De tijd waarin er reptielen leefden, die groter waren dan een olifant, is al lang voorbij. Tegenwoordig zijn alligators en krokodillen de grootste vertegenwoordigers van deze dierensoort.
Beide dieren lijken veel op elkaar; ze zijn ondermeer te onderscheiden door hun kleur en door de vorm van hun vraatzuchtige kop. Bovendien worden krokodillen gewoonlijk groter dan alligators; er zijn wel eens krokodillen geschoten van meer dan zeven meter lengte. Zowel krokodillen als alligators brengen het grootste gedeelte van hun leven in het water door. Ze zijn echter niet in staat onder water adem te halen of er hun prooi te verslinden. Bovendien beginnen ze hun leven op het land: ze komen uit leerachtige eieren, die door het wijfje in het oeverzand begraven worden en die door de warmte van de zon worden uitgebroed. Zoals alle reptielen zijn krokodillen en alligators koudbloedig.

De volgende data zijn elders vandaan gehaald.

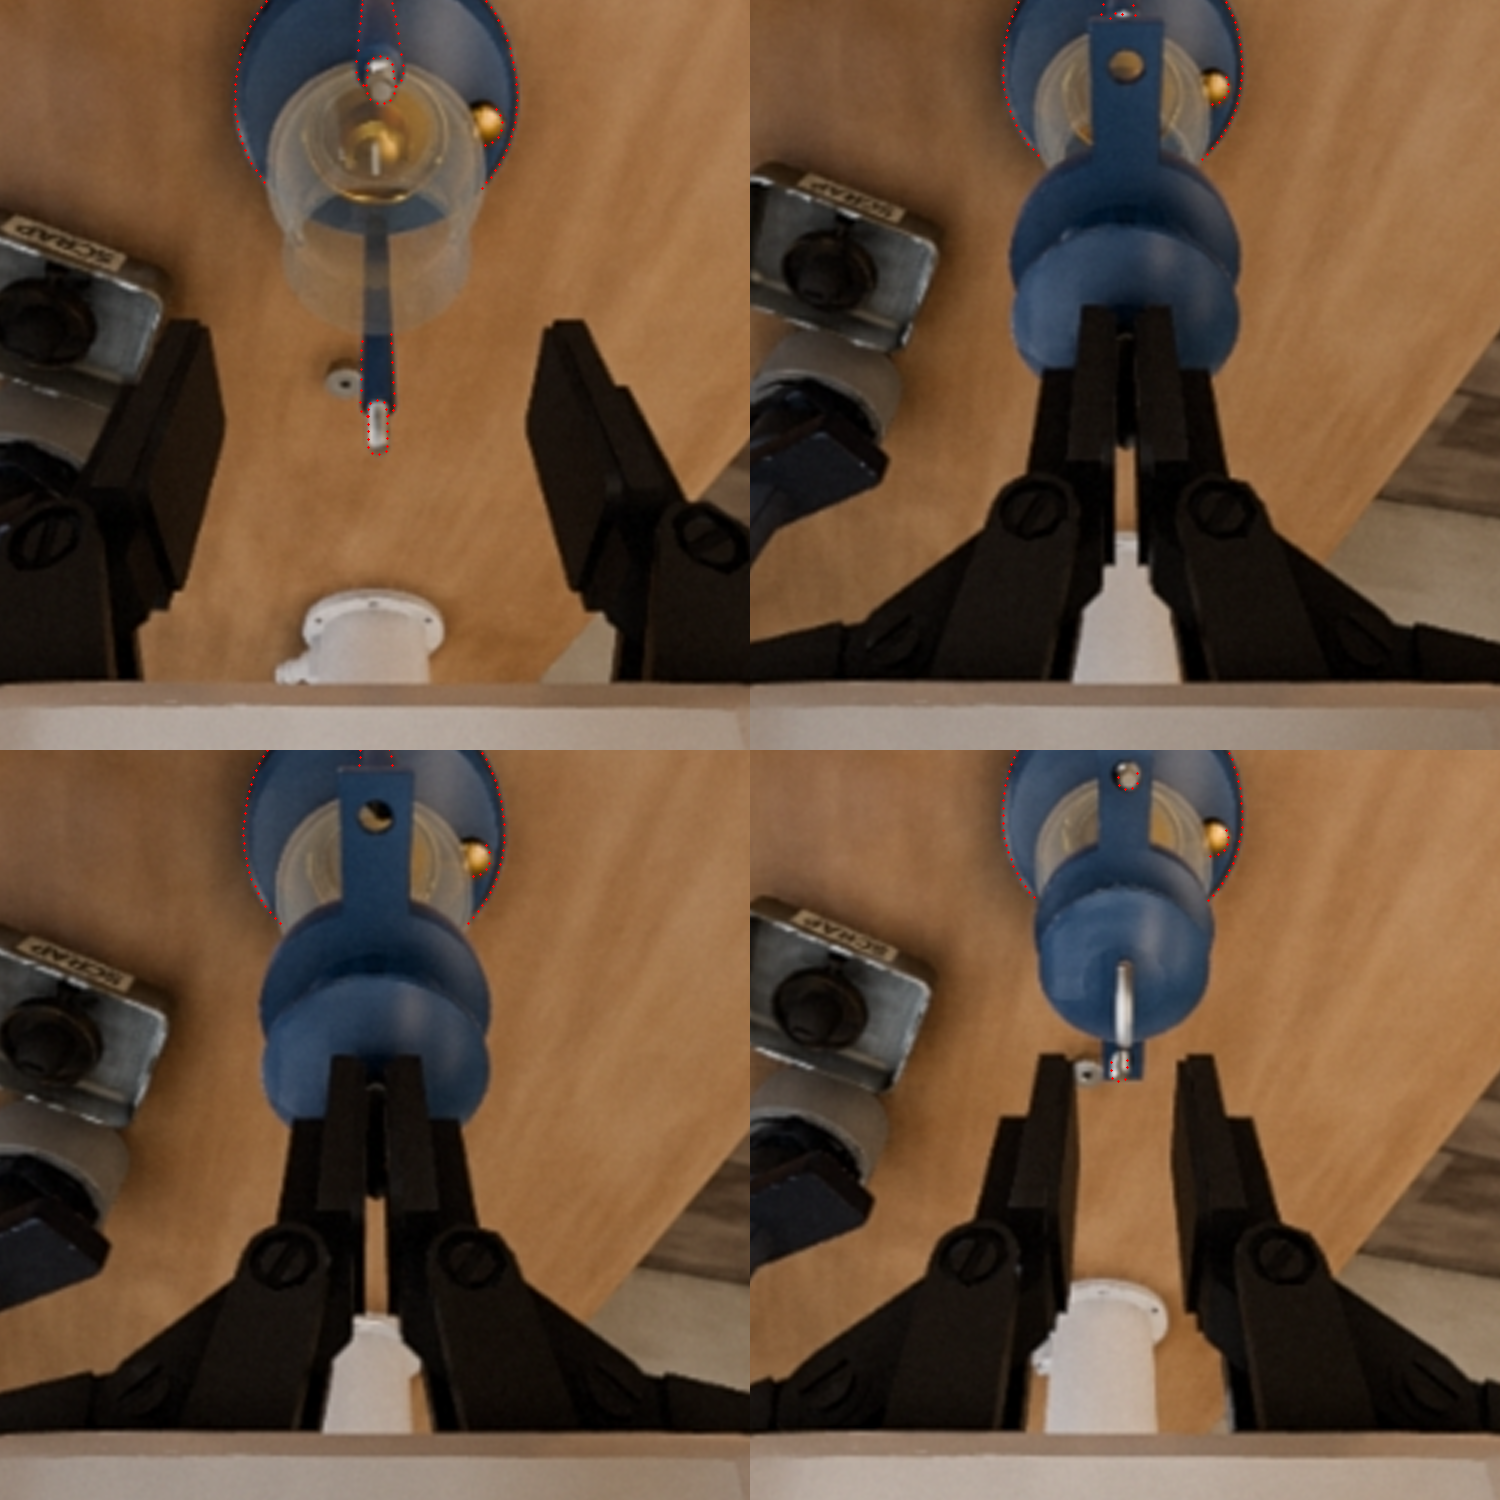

Dat betekent, dat hun lichaam de temperatuur aanneemt van de omgeving. Beide reptielensoorten komen uitsluitend voor in tropische gebieden. Het zijn vleeseters, die leven van vis en van landdieren, welke ze van de oever wegsleuren. Enkele grotere krokodillensoorten vallen ook wel eens mensen aan.Op het land bewegen krokodillen en alligators zich nogal onhandig voort maar het zijn uitstekende zwemmers. Meestal liggen ze echter doodstil in het water met alleen de opstaande ogen en de neusgaten boven de oppervlakte. Ze hebben een huid van schubben die op de rug erg hard maar voor de rest taai en leerachtig zijn. Vooral de huid van de alligator wordt veel gebruikt voor het maken van schoenen, damestassen, portefeuilles en riemen. In Amerika zijn zelfs ‘farms’, waar alligators voor dit doel gefokt worden.
De krokodil heeft een spitse kop en twee vlijmscherpe hoektanden, die met de punt in de bovenkaak passen.